The study of an organism's response to ischemia at different levels is essential to understand the mechanism of the injury as well as protection. We used the occlusion of four vessels as an animal model of global cerebral ischemia to investigate metabolic alterations in cerebral cortex, hippocampus, blood plasma, as well as in a remote organ, the heart, in rats undergoing 24 h postischemic reperfusion. By inducing sublethal ischemic stimuli, we focused on endogenous phenomena known as ischemic tolerance that is currently the best known and most effective way of protecting against ischemic injury. NMR spectroscopy was used to analyze relative metabolite levels in homogenates from rats' cerebral cortex, hippocampus, and heart together with deproteinized blood plasma. In individual animals subjected to global cerebral ischemia, relative concentrations of the essential amino acids isoleucine, valine, phenylalanine, and tyrosine in cerebral cortex correlated with those in blood plasma (p < 0.05, or boundary significant p < 0.09). This did not apply for the hippocampus, suggesting a closer relation between ischemic cortex and metabolomic blood components. Hippocampal non-participation on correlation with blood components may emphasize the observed partial or full normalization the post-ischemically altered levels of a number of metabolites in the preconditioned animals. Remarkably, that was observed for cortex to a lesser extent. As a response to the global cerebral ischemia in heart tissue, we observed decreased glutamate and increased 3-hydroxybutyrate. Ischemically induced semi-ketotic state and other changes found in blood plasma partially normalized when ischemic preconditioning was introduced. Some metabolomic changes were so strong that even individual metabolites were able to differentiate between ischemic, ischemically preconditioned, and control brain tissues.
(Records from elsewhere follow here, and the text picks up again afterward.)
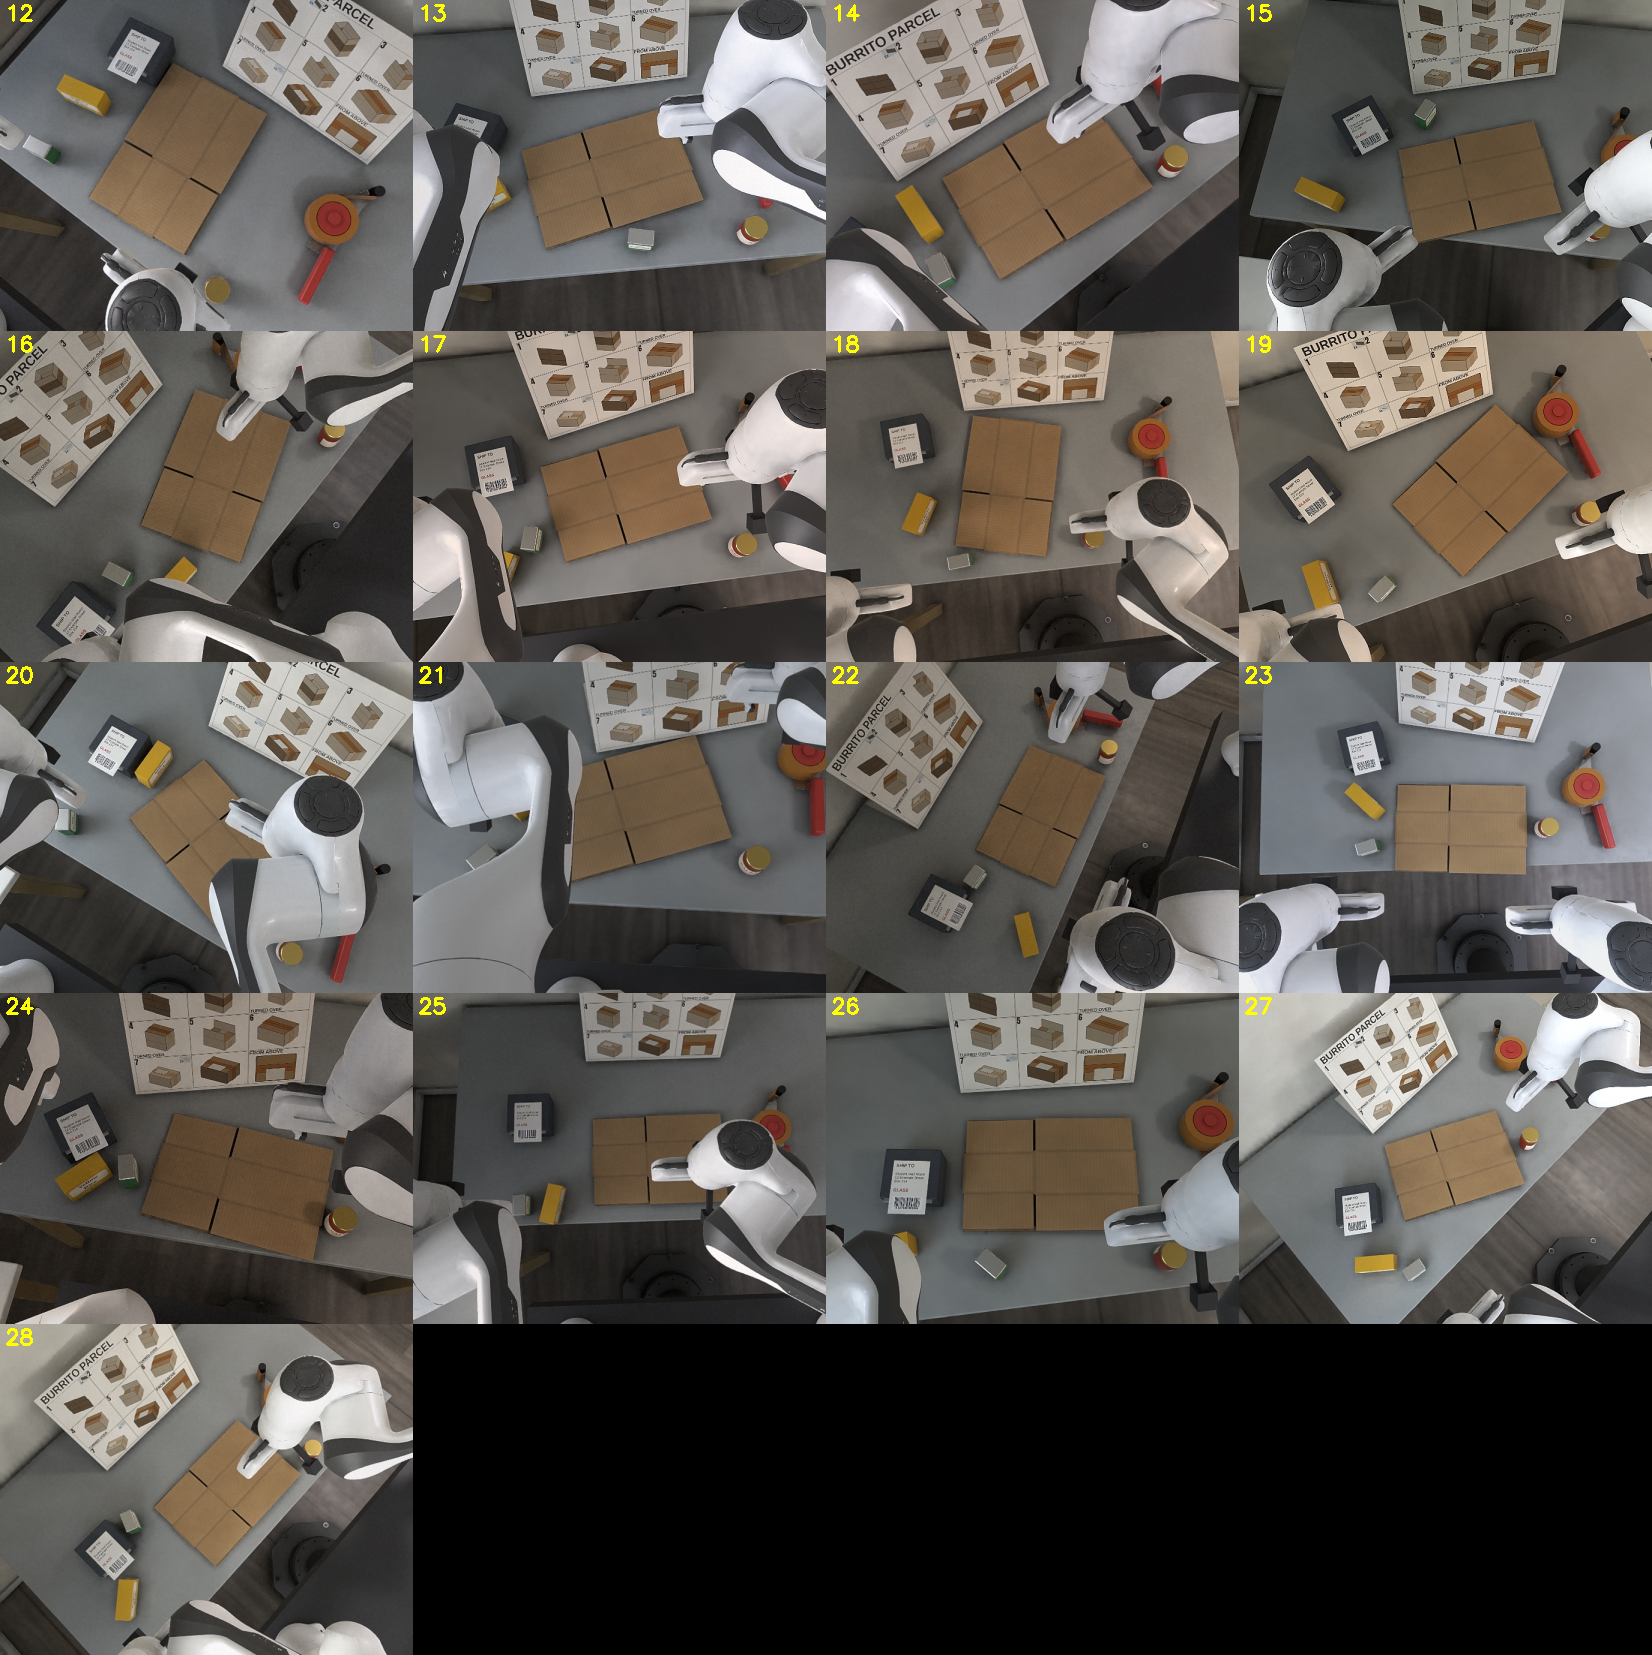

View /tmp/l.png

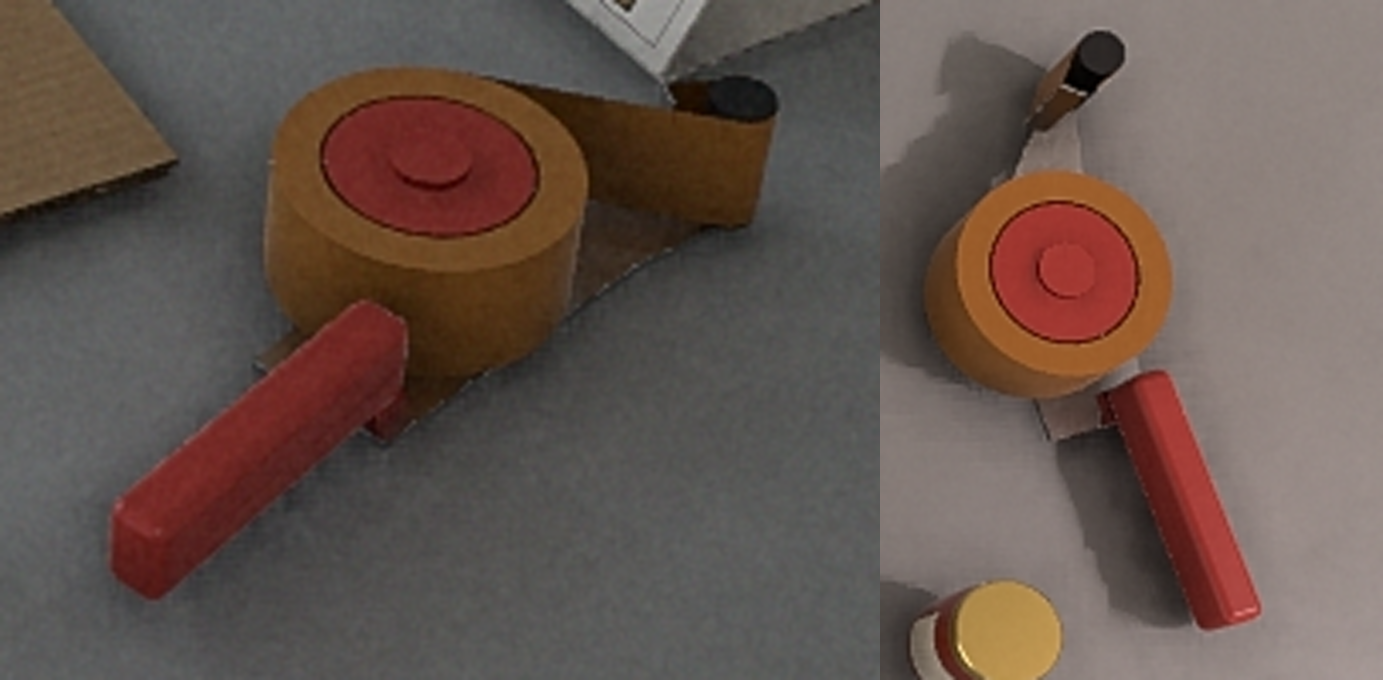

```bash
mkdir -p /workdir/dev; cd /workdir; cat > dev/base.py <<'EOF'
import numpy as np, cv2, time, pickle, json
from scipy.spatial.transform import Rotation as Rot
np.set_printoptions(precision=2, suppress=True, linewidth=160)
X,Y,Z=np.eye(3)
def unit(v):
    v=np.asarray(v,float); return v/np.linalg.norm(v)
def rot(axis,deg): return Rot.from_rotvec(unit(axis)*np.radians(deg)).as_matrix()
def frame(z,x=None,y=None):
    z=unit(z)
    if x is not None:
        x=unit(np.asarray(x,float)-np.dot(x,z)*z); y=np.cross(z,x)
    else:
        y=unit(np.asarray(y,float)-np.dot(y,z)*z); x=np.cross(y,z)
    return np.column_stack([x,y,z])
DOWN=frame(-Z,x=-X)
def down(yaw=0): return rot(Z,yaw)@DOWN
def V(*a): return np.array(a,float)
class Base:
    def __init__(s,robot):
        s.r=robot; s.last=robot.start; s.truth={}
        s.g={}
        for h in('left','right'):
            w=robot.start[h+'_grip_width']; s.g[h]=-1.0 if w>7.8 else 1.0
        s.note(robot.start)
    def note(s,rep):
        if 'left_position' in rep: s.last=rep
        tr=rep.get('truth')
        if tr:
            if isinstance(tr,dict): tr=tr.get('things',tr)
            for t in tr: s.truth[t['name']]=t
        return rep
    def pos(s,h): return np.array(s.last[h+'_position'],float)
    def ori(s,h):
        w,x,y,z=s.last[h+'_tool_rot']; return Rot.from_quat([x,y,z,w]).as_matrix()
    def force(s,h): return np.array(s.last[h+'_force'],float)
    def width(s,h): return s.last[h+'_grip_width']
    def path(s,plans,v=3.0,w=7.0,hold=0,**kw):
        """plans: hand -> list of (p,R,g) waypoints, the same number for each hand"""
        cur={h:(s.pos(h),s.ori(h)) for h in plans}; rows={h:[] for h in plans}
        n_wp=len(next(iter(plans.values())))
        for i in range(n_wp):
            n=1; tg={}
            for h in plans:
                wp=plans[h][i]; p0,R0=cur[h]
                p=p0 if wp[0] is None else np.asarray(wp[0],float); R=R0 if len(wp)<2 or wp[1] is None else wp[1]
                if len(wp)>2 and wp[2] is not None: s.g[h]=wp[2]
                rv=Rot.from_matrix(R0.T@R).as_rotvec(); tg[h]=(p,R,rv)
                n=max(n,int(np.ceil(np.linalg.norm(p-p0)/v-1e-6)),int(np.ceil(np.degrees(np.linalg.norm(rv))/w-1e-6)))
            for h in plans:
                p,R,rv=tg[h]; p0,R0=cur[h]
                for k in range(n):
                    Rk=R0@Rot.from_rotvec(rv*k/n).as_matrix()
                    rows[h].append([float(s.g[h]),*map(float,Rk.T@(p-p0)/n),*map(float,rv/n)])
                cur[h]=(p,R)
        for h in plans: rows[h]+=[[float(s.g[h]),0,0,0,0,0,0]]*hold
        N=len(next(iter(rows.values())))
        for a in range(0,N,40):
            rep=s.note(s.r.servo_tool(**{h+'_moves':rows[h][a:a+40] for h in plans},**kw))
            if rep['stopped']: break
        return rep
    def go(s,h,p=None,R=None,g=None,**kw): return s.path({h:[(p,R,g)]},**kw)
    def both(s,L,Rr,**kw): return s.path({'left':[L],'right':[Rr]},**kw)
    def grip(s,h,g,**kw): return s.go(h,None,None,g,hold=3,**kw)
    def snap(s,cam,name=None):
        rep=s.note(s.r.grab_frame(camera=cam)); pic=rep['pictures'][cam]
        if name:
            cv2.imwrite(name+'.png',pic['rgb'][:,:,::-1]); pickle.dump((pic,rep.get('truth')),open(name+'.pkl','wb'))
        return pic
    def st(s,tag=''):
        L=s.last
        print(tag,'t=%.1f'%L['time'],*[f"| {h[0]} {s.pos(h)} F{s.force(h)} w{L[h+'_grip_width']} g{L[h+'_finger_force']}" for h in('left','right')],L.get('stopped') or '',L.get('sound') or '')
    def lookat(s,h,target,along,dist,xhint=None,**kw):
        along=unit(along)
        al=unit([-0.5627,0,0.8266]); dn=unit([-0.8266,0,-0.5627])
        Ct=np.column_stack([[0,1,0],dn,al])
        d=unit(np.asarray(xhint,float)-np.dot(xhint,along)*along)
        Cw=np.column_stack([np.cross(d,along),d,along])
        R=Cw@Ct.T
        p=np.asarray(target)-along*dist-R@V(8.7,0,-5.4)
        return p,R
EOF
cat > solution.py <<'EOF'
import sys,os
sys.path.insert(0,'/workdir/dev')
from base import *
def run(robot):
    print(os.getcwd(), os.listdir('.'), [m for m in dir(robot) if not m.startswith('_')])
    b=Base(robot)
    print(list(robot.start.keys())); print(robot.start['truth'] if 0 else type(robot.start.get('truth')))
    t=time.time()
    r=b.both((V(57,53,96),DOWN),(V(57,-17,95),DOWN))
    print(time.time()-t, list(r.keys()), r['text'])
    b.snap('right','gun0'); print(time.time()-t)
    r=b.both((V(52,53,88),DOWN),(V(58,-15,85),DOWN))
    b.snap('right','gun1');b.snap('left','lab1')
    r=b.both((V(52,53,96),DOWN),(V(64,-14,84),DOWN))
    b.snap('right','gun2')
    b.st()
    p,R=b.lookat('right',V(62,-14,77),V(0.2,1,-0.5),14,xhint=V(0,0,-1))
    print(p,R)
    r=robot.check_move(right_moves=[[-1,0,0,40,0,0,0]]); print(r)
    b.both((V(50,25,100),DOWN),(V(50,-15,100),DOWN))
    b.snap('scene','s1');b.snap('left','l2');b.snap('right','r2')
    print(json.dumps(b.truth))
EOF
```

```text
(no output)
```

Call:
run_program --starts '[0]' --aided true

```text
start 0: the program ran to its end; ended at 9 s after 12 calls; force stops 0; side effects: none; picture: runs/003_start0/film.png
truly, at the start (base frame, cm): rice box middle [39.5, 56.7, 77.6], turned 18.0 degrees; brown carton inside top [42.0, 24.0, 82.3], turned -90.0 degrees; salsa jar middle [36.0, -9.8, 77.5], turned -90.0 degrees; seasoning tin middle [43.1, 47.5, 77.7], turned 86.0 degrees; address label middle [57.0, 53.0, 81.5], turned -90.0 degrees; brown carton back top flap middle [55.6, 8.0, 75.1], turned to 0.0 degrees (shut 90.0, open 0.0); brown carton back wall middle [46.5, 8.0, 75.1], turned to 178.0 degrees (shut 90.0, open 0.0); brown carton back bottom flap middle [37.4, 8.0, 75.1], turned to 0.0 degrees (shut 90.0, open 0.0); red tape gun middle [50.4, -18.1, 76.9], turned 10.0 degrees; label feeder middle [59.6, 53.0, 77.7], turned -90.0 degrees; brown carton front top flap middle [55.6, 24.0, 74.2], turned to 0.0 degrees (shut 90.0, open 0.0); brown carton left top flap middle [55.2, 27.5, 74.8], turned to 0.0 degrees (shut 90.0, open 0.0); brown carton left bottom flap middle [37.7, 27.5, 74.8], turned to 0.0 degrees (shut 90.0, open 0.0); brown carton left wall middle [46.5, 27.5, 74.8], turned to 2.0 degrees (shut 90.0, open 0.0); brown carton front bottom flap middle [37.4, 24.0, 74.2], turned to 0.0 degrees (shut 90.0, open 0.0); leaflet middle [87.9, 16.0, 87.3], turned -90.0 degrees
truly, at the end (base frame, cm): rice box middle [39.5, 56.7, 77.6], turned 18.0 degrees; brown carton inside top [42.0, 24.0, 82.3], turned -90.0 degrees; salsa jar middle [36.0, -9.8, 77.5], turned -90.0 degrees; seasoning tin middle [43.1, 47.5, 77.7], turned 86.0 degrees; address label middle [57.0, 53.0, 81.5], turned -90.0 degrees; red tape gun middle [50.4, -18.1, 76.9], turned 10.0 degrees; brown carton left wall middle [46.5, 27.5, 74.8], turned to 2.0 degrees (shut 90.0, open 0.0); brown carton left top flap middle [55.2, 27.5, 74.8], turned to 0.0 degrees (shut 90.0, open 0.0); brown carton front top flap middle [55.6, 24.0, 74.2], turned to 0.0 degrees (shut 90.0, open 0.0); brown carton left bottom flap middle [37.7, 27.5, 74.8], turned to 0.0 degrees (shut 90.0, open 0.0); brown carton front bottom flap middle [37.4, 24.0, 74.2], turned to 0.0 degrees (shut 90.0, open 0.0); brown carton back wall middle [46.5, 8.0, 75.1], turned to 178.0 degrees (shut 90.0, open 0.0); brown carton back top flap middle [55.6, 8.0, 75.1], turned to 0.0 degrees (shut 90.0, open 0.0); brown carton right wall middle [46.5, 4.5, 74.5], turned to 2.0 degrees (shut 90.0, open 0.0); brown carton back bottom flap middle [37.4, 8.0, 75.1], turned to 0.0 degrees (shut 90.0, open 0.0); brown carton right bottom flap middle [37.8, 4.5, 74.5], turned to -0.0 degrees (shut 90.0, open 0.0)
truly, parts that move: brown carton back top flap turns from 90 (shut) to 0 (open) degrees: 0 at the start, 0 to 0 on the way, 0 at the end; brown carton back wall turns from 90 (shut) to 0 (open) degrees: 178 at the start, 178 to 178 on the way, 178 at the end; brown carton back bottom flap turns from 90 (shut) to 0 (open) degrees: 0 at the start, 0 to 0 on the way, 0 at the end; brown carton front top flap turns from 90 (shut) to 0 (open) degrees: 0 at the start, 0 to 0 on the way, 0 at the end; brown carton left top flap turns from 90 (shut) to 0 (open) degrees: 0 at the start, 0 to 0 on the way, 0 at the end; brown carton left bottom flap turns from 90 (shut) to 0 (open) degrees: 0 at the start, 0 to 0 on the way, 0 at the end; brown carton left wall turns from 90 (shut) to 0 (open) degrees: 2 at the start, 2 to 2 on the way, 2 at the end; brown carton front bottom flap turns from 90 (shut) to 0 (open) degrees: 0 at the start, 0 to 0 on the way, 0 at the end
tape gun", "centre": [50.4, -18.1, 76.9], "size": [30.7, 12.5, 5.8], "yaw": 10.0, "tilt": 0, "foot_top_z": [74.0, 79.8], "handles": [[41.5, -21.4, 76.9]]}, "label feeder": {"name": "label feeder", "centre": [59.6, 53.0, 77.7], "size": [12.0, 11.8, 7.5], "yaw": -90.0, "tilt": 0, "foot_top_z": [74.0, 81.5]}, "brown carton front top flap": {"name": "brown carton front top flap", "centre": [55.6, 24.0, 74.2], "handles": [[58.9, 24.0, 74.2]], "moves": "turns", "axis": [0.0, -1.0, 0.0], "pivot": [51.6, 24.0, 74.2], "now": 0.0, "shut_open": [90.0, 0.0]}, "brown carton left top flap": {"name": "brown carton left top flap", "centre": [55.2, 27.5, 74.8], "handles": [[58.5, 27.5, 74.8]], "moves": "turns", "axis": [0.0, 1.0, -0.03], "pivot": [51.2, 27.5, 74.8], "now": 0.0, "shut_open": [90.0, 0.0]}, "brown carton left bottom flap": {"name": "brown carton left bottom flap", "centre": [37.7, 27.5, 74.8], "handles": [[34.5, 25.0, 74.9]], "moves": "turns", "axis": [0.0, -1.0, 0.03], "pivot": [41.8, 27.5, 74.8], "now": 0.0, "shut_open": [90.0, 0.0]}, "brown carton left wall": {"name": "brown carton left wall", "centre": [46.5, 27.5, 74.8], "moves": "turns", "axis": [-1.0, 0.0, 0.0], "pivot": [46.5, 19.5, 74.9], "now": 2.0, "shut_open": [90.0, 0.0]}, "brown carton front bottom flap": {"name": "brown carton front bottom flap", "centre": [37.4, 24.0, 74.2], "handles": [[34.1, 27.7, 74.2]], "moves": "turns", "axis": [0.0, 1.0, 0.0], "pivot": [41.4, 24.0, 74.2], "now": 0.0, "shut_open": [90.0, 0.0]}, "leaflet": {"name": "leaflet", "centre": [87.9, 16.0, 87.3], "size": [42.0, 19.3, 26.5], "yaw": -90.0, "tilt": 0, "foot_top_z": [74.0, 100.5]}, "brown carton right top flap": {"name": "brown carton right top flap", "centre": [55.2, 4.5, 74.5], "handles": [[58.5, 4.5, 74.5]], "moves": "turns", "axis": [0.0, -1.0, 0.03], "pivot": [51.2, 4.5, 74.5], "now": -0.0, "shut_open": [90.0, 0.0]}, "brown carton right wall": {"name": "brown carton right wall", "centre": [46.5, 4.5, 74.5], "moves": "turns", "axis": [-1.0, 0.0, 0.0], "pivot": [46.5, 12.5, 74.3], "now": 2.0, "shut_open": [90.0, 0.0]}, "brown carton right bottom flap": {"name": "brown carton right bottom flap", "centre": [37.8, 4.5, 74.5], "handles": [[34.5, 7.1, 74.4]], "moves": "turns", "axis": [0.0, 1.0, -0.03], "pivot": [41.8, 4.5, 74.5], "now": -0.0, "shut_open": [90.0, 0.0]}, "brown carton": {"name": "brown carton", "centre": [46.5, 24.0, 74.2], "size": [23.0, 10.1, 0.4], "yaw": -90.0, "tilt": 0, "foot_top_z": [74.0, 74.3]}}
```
NAC and Vitamin D Restore CNS Glutathione in Endotoxin-Sensitized Neonatal Hypoxic-Ischemic Rats

Therapeutic hypothermia does not improve outcomes in neonatal hypoxia ischemia (HI) complicated by perinatal infection, due to well-described, pre-existing oxidative stress and neuroinflammation that shorten the therapeutic window. For effective neuroprotection post-injury, we must first define and then target CNS metabolomic changes immediately after endotoxin-sensitized HI (LPS-HI). We hypothesized that LPS-HI would acutely deplete reduced glutathione (GSH), indicating overwhelming oxidative stress in spite of hypothermia treatment in neonatal rats. Post-natal day 7 rats were randomized to sham ligation, or severe LPS-HI (0.5 mg/kg 4 h before right carotid artery ligation, 90 min 8% O2), followed by hypothermia alone or with N-acetylcysteine (25 mg/kg) and vitamin D (1,25(OH)2D3, 0.05 μg/kg) (NVD). We quantified in vivo CNS metabolites by serial 7T MR Spectroscopy before, immediately after LPS-HI, and after treatment, along with terminal plasma drug concentrations. GSH was significantly decreased in all LPS-HI rats compared with baseline and sham controls. Two hours of hypothermia alone did not improve GSH and allowed glutamate + glutamine (GLX) to increase. Within 1 h of administration, NVD increased GSH close to baseline and suppressed GLX. The combination of NVD with hypothermia rapidly improved cellular redox status after LPS-HI, potentially inhibiting important secondary injury cascades and allowing more time for hypothermic neuroprotection.